Por otra parte,según, Svenn-Erik Mamelund, de la Universidad Metropolitana de Oslo y uno de los investigadores que más ha ahondado en las derivadas económicas y demográficas de los estallidos graves en la salud pública ha dicho:. “Los pobres siempre han sido más golpeados en términos médicos (hospitalizaciones y muertes) y  en lo económico también son los que terminan empobreciéndose más.”.

Esta pandemia  en nuestro país está revelando crudamente las brechas que ya existían antes de que el virus hiciese acto de presencia: Los casos de Covid 19,  y las  tasas de mortalidad son más altas entre los sectores más frágiles tal como se da en prácticamente todas las ciudades de Occidente.

 Quien entró a la crisis endeudado tiene menos posibilidades de salir airoso que quien llegó con un colchón de seguridad y un empleo estable y bien remunerado. Quienes están endeudados, y un alto porcentaje de la población mayor de 18 años en Chile lo está, las instituciones de crédito,(léase bancos ,financieras, etc)  a  menos que haya un alivio general de esas deudas, los acreedores se harán con los activos a precios de saldo lo que agravará la  depresión y una pauperización masiva de la tan manida  clases media.

Los mercados laborales obedecen, con excepciones, el patrón que sigue: a salario más bajo, menores opciones de trabajar desde casa y mayores de caer en desempleo. Con cientos de miles de trabajadores informales —los que peor estaban ya desde antes de la pandemia— obligados a desempeñarse, literalmente, en lo que sea para buscar un sustento para ellos y sus familias mientras  que  los empleados más cualificados pueden hacer sus labores desde sus hogares sin grandes cambios.

No se puede olvidar,  que la desigualdad estuvo en el origen de las protestas  que irrumpieron con violencia el 18 de octubre del año pasado.

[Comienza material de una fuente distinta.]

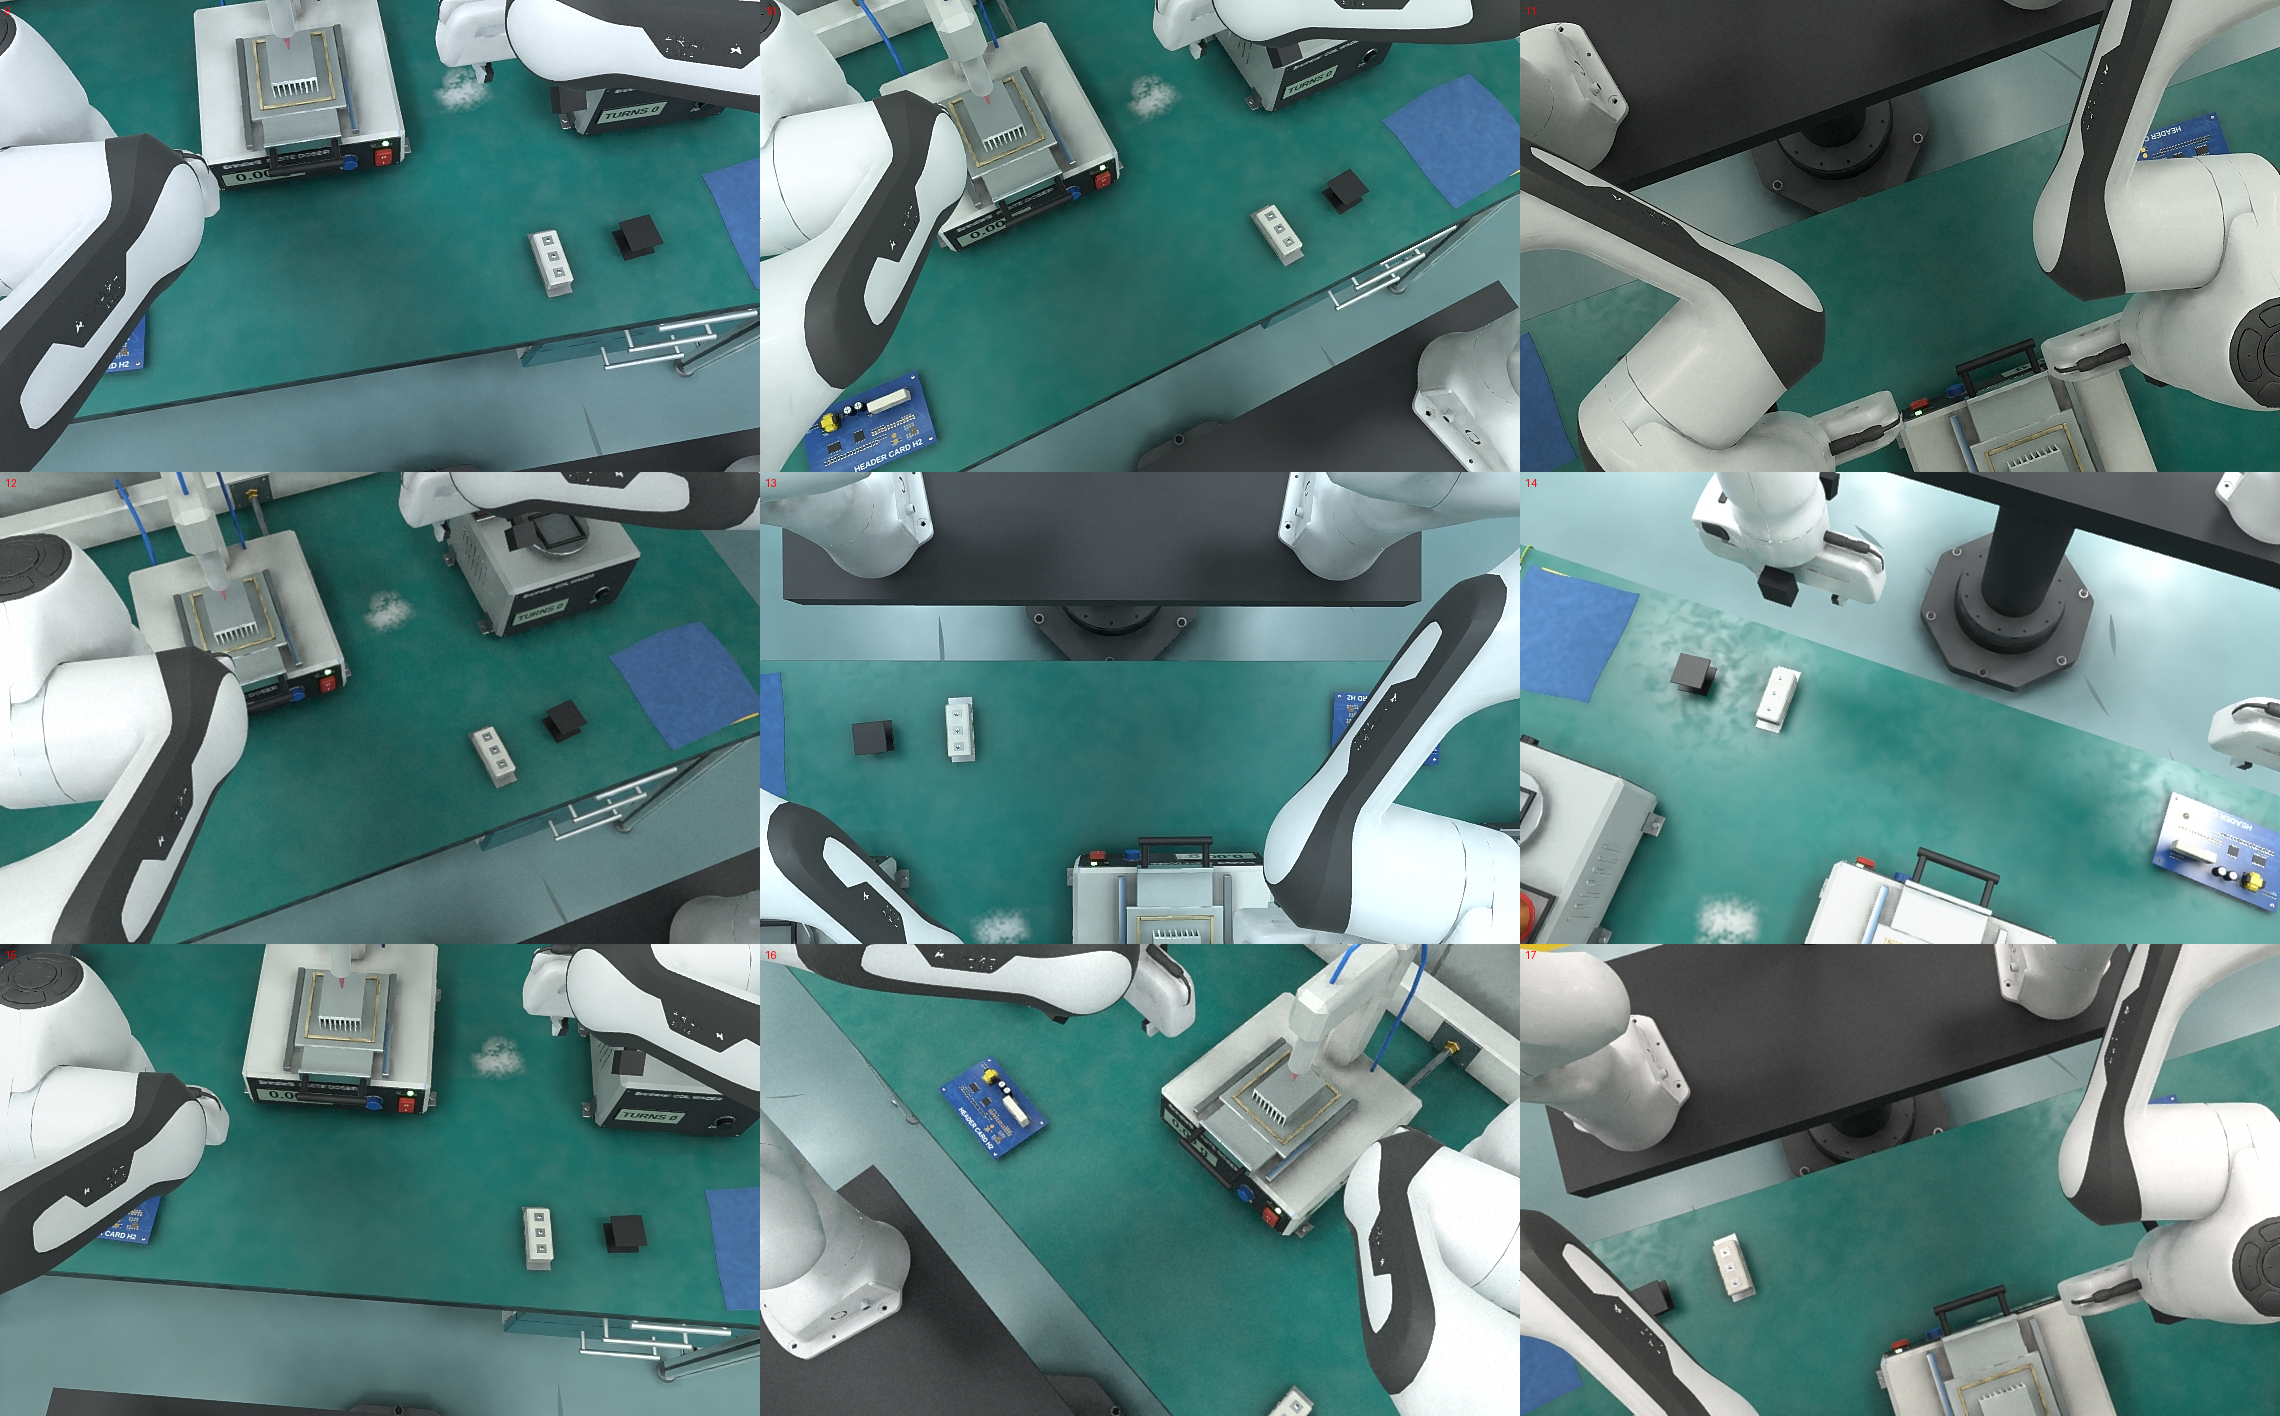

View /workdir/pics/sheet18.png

Aquellos con menos educación y recursos son los más duramente golpeados tanto en términos de desempleo como en ingreso. Y la historia de la crisis nos dice que son, asimismo, los que más problemas tienen para regresar al mercado laboral tras este período de  paro”.La recesión está tan vinculada con el incremento del desempleo y la caída de negocios pequeños, como cafés o restaurantes, que es difícil imaginar un horizonte en el que los pobres salgan beneficiados respecto a los ricos”,  En plata: la crisis empobrecerá a todos (o a casi todos: algunos, como siempre, pescarán a río revuelto.

Además de  lo ya expuesto, hay una asimetría entre mujeres y hombres  con relación al mercado laboral. Areas como la manufactura, los servicios, donde ellas tienen un peso superior. “La conclusión es clara: la desigualdad de género se ha incrementado y seguirá haciéndolo mientras dure esta situación. 

Las políticas públicas,  emergen como la clave para morigerar los efectos de esta crisis . Los mecanismos de protección puestos en marcha , no tienen visos de ser suficientes. El costo de la crisis está recayendo, sobre todo, en los pobres,  lo que amplía las desigualdades”.

Vistos los males del hoy —pobreza / desigualdad—, se impone la perspectiva y la mirada del mañana. En un horizonte algo más largo pocos dudan de que la covid-19 será  mucho más que una terremoto en lo  económico y sanitario ,y es de esperar que estimule el campo de las ideas  después de que volvamos a una “nueva normalidad” y nuestro país más temprano que tarde, logre recuperarse de esta pesadilla.